The best chemicals for neutralizing fart odor were activated charcoal (a classic odor absorber) and zinc acetate (which reacts with hydrogen sulfide). While you can buy commercial anti-fart underwear today, the scientists judged these to be undesirably bulky and suggested that this study’s findings may lead to improved devices in the future.
Also, while not the goal, the study showed whether judges preferred the smells of men’s farts or women’s. In the blind smell test, the judges uniformly rated women’s farts worse. However, in practice, fart offensiveness is a function of not just gas composition but gas quantity, and men produce gas in higher volumes.
Even the Sounds of Farts Are Surprisingly Revealing
Thanks to video conferencing, decreasingly few professional encounters require you to go anywhere in person. Doctor visits are an exception. Yes, you can answer questions over the phone and receive a prescription, and your doc can even get a remote look and tell you whether your genitals are as weird as you think, but there are limits.
However, what if one day soon you could fart into an app and find out what’s wrong with you? We’re not there yet, but Georgia Institute of Technology scientists put together a presentation last year on the possible future of this, a presentation they called “Urination, Defecation, Flatulence and Diarrhea: The Four Seasons of Toilet Acoustics.” To demonstrate how such sounds can indicate diseases, they unveiled an artificial toilet sound generator, which they called the Synthetic Human Acoustic Reproduction Testing machine.
Besides voluntary consultations, the scientists suggested they could use this process to listen to all toilet activity in public restrooms, to spot the rise of diarrheal diseases. See, this is how it always goes: They get our guard down with some fun poop joke, but then they unveil their true goal of mass toilet surveillance.
High-Altitude Flatus Expulsion
We’ve been using the word “fart” throughout this article, rather than any clinical alternative. There is no clinical alternative word, as far as we know. “Flatulence” means farting, but there is no simple alternative word for the verb “fart.” The formal term is “expel flatus.”
Knowing that, you should be able to figure out for yourself what high-altitude flatus expulsion (HAFE) is. That’s the phenomenon by which you fart more at high elevations, such as when climbing a mountain. Climbers have their own name for it: the Rocky Mountain barking spiders.
Sufferers can turn to digestive enzymes, or to the common anti-gas medication known as simethicone. If people near you experience HAFE during your climbing expedition, that is why you should always carry supplemental oxygen.
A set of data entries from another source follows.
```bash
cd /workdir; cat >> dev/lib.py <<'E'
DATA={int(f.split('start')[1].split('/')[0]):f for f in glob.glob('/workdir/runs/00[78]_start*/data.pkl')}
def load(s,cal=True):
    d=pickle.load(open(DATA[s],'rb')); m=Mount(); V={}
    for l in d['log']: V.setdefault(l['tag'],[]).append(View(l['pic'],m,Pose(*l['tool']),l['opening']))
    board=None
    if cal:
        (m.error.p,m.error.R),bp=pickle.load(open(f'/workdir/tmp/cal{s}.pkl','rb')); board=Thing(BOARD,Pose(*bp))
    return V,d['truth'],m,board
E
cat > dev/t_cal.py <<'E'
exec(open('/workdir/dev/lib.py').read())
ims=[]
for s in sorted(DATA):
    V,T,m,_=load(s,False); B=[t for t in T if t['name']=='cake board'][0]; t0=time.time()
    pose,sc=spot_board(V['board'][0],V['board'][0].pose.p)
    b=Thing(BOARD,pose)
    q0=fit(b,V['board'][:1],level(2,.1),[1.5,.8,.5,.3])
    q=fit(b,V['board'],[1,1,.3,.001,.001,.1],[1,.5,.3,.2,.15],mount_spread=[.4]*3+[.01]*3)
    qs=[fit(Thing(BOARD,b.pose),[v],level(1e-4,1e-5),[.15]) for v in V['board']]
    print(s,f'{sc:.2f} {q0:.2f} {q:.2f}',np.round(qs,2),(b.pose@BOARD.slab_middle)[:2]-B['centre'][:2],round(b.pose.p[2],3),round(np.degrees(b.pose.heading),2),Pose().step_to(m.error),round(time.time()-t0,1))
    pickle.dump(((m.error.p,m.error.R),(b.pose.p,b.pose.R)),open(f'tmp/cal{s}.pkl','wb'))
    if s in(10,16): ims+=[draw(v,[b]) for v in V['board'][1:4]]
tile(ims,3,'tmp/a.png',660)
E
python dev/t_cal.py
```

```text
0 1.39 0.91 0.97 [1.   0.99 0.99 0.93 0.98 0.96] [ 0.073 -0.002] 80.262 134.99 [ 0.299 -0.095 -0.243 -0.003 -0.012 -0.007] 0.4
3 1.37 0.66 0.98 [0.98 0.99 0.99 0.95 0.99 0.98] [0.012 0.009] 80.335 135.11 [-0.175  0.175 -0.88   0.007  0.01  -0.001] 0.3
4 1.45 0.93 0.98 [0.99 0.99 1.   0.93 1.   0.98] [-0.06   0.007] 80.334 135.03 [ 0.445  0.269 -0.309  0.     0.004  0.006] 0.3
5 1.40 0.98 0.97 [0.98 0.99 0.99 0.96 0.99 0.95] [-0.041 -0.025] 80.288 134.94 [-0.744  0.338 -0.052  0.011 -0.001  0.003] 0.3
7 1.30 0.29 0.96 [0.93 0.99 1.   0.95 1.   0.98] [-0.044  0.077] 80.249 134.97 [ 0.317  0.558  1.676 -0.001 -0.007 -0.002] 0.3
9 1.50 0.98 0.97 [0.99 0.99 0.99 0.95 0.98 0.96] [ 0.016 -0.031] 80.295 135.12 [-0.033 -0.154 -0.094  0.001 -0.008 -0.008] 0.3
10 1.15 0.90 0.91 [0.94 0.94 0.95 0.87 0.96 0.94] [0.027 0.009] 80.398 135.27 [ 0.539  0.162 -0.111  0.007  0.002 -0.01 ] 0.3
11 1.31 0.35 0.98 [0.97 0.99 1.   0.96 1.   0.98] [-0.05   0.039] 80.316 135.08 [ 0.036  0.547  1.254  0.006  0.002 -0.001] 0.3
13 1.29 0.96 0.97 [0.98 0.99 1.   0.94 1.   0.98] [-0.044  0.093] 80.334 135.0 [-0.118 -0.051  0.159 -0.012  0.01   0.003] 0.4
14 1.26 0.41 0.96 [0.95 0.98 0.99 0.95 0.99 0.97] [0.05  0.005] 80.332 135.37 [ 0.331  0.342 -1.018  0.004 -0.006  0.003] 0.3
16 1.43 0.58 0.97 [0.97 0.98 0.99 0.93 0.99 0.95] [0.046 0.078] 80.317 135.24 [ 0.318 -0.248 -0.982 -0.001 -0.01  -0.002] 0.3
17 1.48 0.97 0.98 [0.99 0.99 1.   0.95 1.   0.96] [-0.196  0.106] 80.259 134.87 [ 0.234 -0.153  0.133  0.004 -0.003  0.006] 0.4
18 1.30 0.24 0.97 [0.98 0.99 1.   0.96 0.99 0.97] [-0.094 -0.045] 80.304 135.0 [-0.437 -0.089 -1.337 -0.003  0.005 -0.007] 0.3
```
Does Underwear Shield Us From Fart Germs?
A nurse approached Australian doctor Karl Kruszelnicki with a question: When she farted in the operating room, was she contaminating the environment with germs? Hospital personnel wear masks on their faces but not on their asses, right? Or rather, they do wear multiple layers of cloth over their asses, but this clearly does not block the odor component of farts, so does it block the germs?
Kruszelnicki performed an experiment, having a colleague fart on two petri dishes. They farted on one through underwear and trousers; they blasted the other with no anal shielding whatsoever. The filtered flatus sparked no bacterial growth. The second dish, however, soon showed two bacterial colonies that were visible to the naked eye (and which had originated from a naked brown eye).
So, normal clothing really does trap germs from farts before they can disperse through the air. Though, even the bacteria that did grow in the second dish were not harmful. That means if you’re in the habit of having people fart directly on your face, fear not. No one’s telling you change your ways.